В это время вокзальный колокол пробил три раза — отправление.

— В последний раз предлагаю.

И Мойше решился. Дрожащими руками протянул к окну драгоценную ношу, Степан подхватил ее одним махом.

Взвизгнул паровоз. Лязгнули буфера. Состав дернулся туда-сюда. Освобожденный от груза старик бросился к вагонной подножке. Но где там! Она усыпана пассажирами, словно виноградная кисть ягодами.

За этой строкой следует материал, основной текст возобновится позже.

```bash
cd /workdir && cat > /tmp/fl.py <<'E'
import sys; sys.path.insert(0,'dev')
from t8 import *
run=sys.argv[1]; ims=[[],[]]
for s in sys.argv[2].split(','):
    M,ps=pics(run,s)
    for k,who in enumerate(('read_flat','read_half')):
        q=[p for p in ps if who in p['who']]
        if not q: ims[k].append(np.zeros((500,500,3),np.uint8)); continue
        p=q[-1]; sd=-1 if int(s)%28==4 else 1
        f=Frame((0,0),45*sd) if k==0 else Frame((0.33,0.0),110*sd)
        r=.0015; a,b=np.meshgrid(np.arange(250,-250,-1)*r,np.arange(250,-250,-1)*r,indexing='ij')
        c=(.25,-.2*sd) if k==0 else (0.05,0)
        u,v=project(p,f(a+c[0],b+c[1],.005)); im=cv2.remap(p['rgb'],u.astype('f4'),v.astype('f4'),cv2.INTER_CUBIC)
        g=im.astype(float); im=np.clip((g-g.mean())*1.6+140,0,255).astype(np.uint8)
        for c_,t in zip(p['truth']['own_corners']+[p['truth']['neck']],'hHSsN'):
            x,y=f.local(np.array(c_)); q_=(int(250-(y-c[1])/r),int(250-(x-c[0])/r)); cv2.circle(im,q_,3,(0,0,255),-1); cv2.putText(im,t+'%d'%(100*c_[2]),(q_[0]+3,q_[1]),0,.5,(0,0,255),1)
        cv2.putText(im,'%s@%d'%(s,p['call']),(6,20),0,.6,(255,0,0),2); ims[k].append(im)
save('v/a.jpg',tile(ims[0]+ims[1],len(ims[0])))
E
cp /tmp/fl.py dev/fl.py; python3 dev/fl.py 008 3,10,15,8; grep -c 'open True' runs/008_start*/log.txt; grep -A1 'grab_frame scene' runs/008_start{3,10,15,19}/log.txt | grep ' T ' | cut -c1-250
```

— Ай-яй! Пропал товар! — запричитал старик, бегая от подножки к окну и обратно. — Как сказано в «Мидраше»: «Доверять — хорошо, слишком доверять — опасно». Ох ун вей мир! Попался, как сазан на голый крючок...

— Давайте руки!

Не веря своим ушам, Мойше задрал кверху руки, чтобы принять мешок с семечками, и в следующее мгновение уже стоял в битком набитом людьми вагоне. А втащивший его через окно молодой здоровяк весело подмигивал галдящей за окном толпе.

— Ну и ловок, чума его задави, прямо джигит да и только! — неслось снаружи вслед застучавшему по рельсам вагону.

— Видать, этот джигит из тех, что на ходу подметки рвут, не гляди, что чисто одет.

Но поезд уже набирал ход.

Своих попутчиков Степан нашел в соседнем вагоне. Пробираясь между мешками и чемоданами, а где и переступая через разлегшихся в проходе их владельцев, он с облегчением услышал в одном из отсеков вагона родной, не похожий ни на чей голос:

— И куда же ты едешь, служивый?

— Домой на побывку, — отвечал своему случайному собеседнику «служивый», пожилой солдат, дымя махоркой. — Вот разобьем турка с гарманцем, вернусь домой навовсе, получу землицу...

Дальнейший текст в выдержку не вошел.